Mr. Verloc tiene una tienda de postales eróticas, pero es sólo una fachada, porque su verdadera fuente de ingresos es la embajada. Como mantiene a su esposa, su suegra y su cuñado, sabe que tiene que seguir las instrucciones de Mr. Vladimir, quien le sugiere que lleve a cabo un atentado terrorista en el templo de la ciencia de ese entonces, el Observatorio de Greenwich. De modo que Mr. Verloc sale de la embajada ya con una misión impostergable, pero para la que no se siente capacitado.
Son los ingredientes típicos de una novela de las llamadas thriller político de nuestros días. En las mejores, como las de John le Carré, la fórmula es menos aparente. En manos de Conrad, adquiere la lucidez de una obra literaria que, además de entretener, explora aspectos de la experiencia humana. Conrad se volcó al proyecto hasta sentir, según sus propias palabras, «como si [se] hubiera perdido» dentro de la historia de la novela. Esa capacidad de habitar el mundo ficcional es un requisito indispensable para que éste tenga un carácter independiente de la vida real. Esto incluye el recrear de manera verosímil el mundo interior de los personajes, como se ve en el ejemplo siguiente:
—Me imagino que eso es exactamente lo que le habría pasado si usted hubiera establecido su laboratorio en Estados Unidos [ — dijo Ossipon — ]. Allá no se respetan demasiado las instituciones.
—Su observación es exacta —admitió el [Profesor] — . Allá tienen más carácter y su específica esencia es anarquista. Campo fértil para nosotros los Estados Unidos… muy fértil. La gran república tiene en sí el germen de la destrucción. El temperamento colectivo es antilegalista […] Nuestro objetivo ha de ser romper la superstición y el culto de la legalidad. Nada me gustaría más que ver al Inspector Heat y a sus pares asumiendo la tarea de limpiarnos a plena luz del día con la aprobación de la gente. Entonces habremos ganado la mitad de nuestra batalla; la desintegración de la vieja moralidad se habrá asentado en su propio templo. Eso es lo que ustedes tendrían que lograr. Pero ustedes los revolucionarios jamás llegarán a entenderlo. Planean el futuro, se pierden en ensoñaciones de sistemas económicos derivados del actual, mientras que lo que se busca es barrer con todo y dar comienzo a una nueva concepción de la vida. Ese tipo de futuro se cuida solo, con tal que ustedes lo hagan posible. Es por eso que me gustaría distribuir mi material en cada esquina, si tuviera lo suficiente, pero como no lo tengo, me dedico a lo que sí puedo hacer: tratar de construir un detonador perfecto.

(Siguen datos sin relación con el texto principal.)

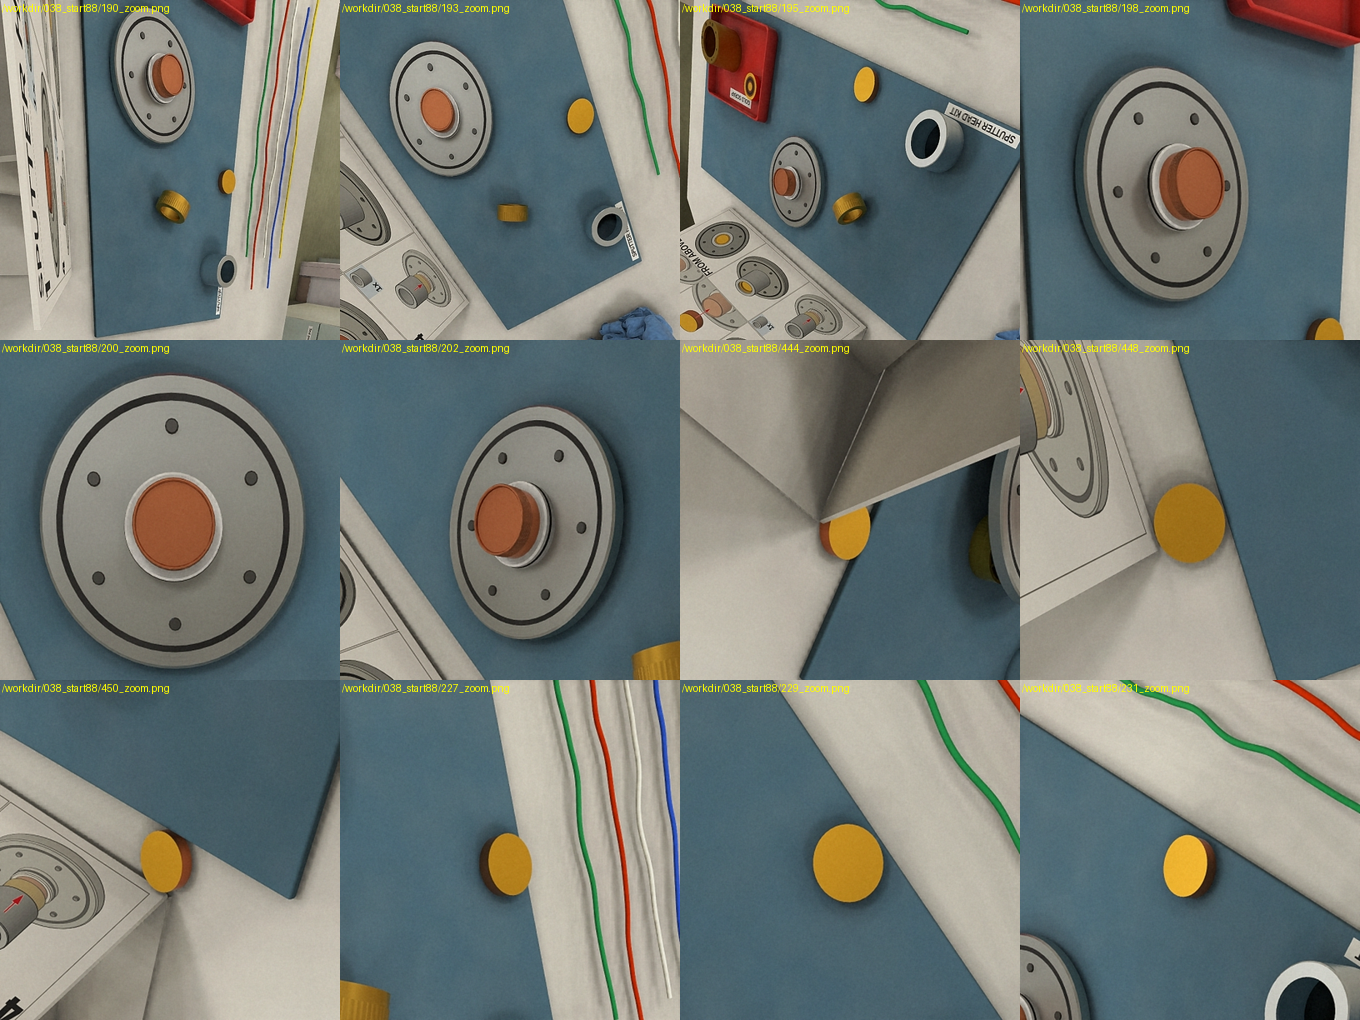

Es una cita un tanto larga, pero la fidelidad con la que Conrad crea sus personajes le permite también anticipar gran parte del siglo veinte. Es cierto que el discurso del Profesor está más alineado con las ideas anarquistas del siglo diecinueve, pero no cuesta trabajo ver en éste las semillas de las revoluciones del siglo veinte, los excesos del Khmer Rouge, las purgas de Stalin, la Revolución Cultural China, las motivaciones detrás de los ataques contra las Torres Gemelas, y, lamentablemente, la respuesta «antilegalista» del gobierno de Bush que autorizó la tortura como procedimiento necesario. Leer este diálogo casi cien años después de haber sido escrito resulta escalofriante. Es por eso que me atrevo a sugerir que los buenos escritores se esfuerzan por abordar los problemas de su tiempo mientras que los grandes son capaces de anticipar los problemas del futuro.

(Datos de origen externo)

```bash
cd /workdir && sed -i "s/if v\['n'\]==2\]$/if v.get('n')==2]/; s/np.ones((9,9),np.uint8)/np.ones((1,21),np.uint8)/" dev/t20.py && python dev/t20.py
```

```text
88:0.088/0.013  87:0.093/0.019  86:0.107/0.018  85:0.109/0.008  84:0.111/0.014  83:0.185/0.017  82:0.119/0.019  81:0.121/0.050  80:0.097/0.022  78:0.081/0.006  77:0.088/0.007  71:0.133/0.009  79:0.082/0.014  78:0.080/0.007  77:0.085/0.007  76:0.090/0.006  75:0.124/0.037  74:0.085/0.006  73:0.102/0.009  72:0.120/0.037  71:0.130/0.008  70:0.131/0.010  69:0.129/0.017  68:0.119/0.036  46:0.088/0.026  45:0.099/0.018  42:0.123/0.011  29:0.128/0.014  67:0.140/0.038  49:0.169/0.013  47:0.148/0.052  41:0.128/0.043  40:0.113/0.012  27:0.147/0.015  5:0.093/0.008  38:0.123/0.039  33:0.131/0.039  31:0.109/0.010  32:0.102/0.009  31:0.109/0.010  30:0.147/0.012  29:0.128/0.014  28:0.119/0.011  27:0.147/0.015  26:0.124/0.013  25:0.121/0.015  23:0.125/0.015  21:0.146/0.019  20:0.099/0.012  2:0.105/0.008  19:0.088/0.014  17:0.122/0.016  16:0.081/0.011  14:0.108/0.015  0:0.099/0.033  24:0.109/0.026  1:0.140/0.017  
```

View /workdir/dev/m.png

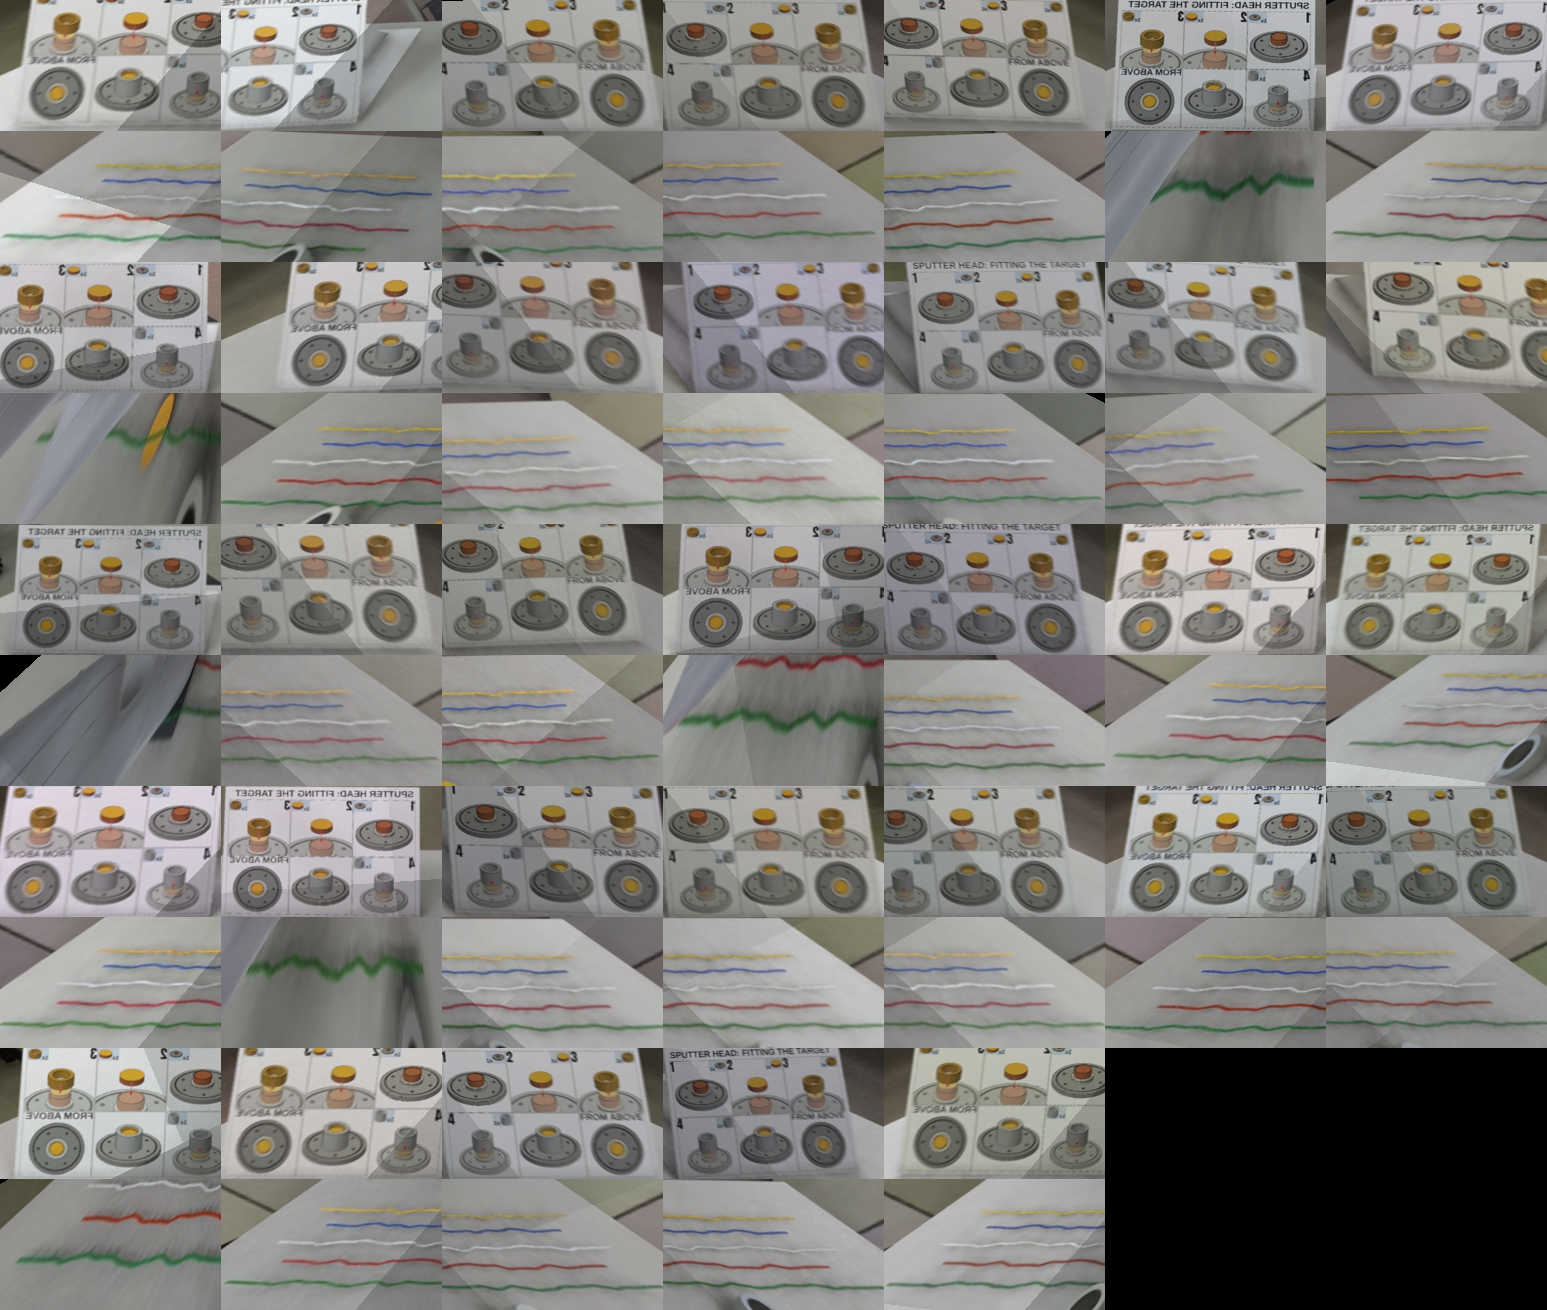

En 1936, Alfred Hitchcock hizo Sabotage, película basada en la novela de Conrad. La primera secuencia, que recuerda los apagones en la Lima de mediados de 1980, parece prometer, pero como el título mismo sugiere Hitchcock no había entendido una de las premisas principales de la novela: la diferencia entre un acto de sabotaje y un acto de terror, cosa que sí aparece claramente explicada en la novela. Christopher Hampton, quien escribiría después los guiones de The Quiet American (2002) y Atonement (2007), dirigió visionariamente en 1996 otra película basada en la novela de Conrad. Ésta tiene mejor factura que la de Hitchcock. Robin Williams le da un carácter un tanto desequilibrado al personaje del Profesor, pero logra convencer, mientras que Gerard Depardieu encarna tersamente al revolucionario Ossipon.
Tanto la película como la novela proponen considerar las acciones extremas de quien está radicalmente descontento con la sociedad. La película, sin embargo, pierde la sutil ironía que Conrad consideró fundamental para tratar el tema en su novela. Inclusive si ya han visto la película, espero que esta breve discusión los haya alentado a leer la novela de Conrad, indiscutible obra maestra del siglo veinte, de la que se puede decir, sin dudas, que por su factura narrativa, y por los temas que trata, sigue estando vigente más de cien años después.
Un comentario en “Recordar el futuro”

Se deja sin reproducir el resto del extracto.